Given our learnings that increased load times are frequently a result of increased quantity of code due to a blend of contributing factors, reducing the amount of code will heavily contribute to end-user performance.
For the near future, the most important part of the contract is about making sure that in the code of the app there are no transitive dependencies or hidden assumptions about the availability of certain modules. All of the used JS modules, variables from the run-time, should be expressed via explicit dependencies so that there’s a guarantee they will be loaded and available for the app code, which needs them.
Moreover, there’s much more you can do in the app in order to not cause performance degradation on the client side. For example, loading the app code only when it’s needed (i.e. not misapplying global contexts) or lazy loading the app features which are not crucial to the user experience on a given page (i.e. keeping critical path as lean as possible). We plan to cover these topics in the future, to leverage both modern front-end tools and Jira-specific tools like WRM 5.
Hey @skorytnicki - since working with a few customers of mine, I’m quite aware of the problem you are going after.
May I suggest an alternative or complementary approach?

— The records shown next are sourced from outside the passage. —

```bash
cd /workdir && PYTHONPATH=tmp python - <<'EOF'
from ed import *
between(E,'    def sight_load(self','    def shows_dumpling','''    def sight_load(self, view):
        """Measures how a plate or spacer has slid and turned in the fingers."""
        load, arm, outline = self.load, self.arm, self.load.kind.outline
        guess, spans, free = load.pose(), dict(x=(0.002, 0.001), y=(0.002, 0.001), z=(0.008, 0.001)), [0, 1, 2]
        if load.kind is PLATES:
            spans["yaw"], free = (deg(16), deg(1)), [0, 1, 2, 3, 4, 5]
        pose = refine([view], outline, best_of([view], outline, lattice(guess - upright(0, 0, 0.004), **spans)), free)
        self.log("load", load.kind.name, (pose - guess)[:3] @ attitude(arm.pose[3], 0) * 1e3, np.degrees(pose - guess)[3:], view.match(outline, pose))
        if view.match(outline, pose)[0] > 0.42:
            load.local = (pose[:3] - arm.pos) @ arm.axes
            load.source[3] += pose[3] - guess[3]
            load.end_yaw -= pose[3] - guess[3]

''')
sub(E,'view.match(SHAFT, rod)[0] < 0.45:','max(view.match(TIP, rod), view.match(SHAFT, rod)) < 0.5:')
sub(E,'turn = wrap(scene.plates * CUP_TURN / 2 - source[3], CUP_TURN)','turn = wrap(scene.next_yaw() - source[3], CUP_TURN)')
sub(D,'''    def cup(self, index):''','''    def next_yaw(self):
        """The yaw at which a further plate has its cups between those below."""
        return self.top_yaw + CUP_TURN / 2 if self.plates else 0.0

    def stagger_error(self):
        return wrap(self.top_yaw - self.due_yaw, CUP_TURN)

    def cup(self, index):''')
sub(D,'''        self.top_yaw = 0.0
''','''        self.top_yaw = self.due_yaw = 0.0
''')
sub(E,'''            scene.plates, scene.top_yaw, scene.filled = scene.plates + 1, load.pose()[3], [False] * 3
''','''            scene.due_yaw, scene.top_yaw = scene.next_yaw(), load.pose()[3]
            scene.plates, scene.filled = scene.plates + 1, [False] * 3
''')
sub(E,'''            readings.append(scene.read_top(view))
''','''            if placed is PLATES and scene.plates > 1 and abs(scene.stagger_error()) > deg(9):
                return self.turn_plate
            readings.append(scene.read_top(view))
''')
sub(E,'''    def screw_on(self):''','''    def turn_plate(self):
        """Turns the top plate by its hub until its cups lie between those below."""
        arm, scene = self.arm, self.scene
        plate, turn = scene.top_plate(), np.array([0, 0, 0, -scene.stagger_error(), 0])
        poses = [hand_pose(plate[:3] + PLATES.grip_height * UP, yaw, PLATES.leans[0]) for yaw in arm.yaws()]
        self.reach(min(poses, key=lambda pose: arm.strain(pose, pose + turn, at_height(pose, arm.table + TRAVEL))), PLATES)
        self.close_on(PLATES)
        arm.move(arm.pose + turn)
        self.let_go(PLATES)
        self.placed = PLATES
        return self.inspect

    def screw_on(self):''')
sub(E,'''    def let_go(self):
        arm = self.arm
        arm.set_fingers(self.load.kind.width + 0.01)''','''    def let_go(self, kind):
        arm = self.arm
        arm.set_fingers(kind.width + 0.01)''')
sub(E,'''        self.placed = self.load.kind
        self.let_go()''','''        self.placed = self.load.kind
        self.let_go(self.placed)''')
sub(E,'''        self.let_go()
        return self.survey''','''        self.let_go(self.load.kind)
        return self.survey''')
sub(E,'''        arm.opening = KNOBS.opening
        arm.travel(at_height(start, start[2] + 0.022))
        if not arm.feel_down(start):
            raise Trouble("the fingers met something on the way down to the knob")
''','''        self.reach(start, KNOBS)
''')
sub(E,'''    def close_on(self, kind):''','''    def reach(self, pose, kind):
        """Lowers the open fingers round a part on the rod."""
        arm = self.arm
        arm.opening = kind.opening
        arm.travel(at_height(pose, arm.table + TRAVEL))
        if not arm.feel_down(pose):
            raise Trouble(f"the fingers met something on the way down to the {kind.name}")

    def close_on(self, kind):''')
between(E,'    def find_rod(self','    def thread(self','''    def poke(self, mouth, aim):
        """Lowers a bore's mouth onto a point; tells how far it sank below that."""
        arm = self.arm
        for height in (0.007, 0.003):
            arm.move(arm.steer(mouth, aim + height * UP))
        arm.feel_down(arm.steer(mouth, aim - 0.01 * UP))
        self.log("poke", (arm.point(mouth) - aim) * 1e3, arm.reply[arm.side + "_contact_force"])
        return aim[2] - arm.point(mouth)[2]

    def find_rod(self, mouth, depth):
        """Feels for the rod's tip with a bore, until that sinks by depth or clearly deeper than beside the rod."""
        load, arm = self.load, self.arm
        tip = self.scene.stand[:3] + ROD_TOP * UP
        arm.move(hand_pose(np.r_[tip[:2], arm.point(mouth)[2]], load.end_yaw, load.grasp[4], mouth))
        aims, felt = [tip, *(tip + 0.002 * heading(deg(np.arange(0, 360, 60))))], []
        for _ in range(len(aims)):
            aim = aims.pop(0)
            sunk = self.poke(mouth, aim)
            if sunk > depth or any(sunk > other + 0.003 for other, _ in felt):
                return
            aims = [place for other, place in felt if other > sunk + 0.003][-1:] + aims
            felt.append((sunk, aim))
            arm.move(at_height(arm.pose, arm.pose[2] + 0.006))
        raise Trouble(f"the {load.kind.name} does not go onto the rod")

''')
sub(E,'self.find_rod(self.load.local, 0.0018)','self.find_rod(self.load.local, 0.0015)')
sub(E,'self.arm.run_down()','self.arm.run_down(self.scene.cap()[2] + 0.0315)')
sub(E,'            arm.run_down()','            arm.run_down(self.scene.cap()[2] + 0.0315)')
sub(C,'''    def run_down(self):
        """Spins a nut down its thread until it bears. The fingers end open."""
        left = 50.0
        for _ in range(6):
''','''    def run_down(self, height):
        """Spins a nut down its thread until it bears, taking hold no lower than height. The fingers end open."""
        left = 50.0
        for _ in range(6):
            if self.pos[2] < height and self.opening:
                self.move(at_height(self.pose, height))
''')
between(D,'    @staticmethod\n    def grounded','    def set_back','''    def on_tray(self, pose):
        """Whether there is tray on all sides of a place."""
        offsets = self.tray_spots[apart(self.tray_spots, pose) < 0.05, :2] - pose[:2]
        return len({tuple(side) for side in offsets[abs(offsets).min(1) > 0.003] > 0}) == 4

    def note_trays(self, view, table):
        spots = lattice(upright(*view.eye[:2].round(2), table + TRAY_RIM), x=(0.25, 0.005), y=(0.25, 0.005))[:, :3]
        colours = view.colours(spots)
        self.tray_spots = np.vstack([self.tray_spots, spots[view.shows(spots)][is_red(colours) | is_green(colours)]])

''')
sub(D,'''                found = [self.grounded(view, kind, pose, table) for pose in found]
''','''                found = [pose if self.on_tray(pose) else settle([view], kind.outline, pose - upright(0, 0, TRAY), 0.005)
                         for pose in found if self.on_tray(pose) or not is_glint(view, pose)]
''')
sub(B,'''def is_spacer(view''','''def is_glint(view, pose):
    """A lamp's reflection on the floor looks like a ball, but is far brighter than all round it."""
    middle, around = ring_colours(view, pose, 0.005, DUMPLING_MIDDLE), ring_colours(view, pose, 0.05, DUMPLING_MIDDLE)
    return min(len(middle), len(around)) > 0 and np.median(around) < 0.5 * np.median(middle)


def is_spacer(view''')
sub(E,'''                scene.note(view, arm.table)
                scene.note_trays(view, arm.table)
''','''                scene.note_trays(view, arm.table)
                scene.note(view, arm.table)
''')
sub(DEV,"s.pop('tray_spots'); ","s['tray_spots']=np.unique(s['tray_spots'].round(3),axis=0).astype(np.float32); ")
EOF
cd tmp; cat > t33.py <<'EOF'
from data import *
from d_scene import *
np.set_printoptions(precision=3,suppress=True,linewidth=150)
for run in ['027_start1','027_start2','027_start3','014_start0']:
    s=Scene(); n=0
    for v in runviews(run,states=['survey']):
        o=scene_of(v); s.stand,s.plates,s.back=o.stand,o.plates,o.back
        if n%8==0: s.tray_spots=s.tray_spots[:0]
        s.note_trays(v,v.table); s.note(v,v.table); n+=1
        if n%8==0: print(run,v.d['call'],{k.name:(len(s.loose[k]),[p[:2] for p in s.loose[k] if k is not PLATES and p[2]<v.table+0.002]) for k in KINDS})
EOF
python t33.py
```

I discovered one customer had 7 apps installed loading frontend resources in the issue view context, all of them bundled react. As a first step, it would be helpful for customers to make it easier to identify those apps, for example with a badge indicating the bundle size of the web-resources, or alternatively, make it a check in the DC approval process in order to catch these problems, before they reach the customer.
I personally found that loading react in this context is not worth it and I only load it in project page modules for my own apps
Thank you for your comment, @ernst.stefan. We ran into similar problems in our support cases. Better performance of Jira is indeed a joint journey of Atlassian and vendors.
However, we don’t want to introduce such quality measures as extra steps in DC apps approval process just yet, and take a more iterative approach
Also, such issues can be mitigated on the vendor side without us being strict about what’s permitted and what is not. Hopefully, sharing Jira APIs and good development practices are going to help vendors care about the performance and identify slow code paths, huge bundles, lack of lazy-loading techniques before the app reaches the customer. We believe that right now, we don’t have to explicitly limit or restrict what’s possible within the 3rd party apps. This way we don’t hurt vendors and customers, but rather enable and encourage organic improvements without pressure on either side.
This led us to a lean proposition of both API and contract, to enable improvements on Jira side first and giving vendors time to adjust their apps if necessary. For now, we want to make sure that we won’t break apps by removing resources (think hidden transitive dependencies), changing DOM structure or bumping libraries.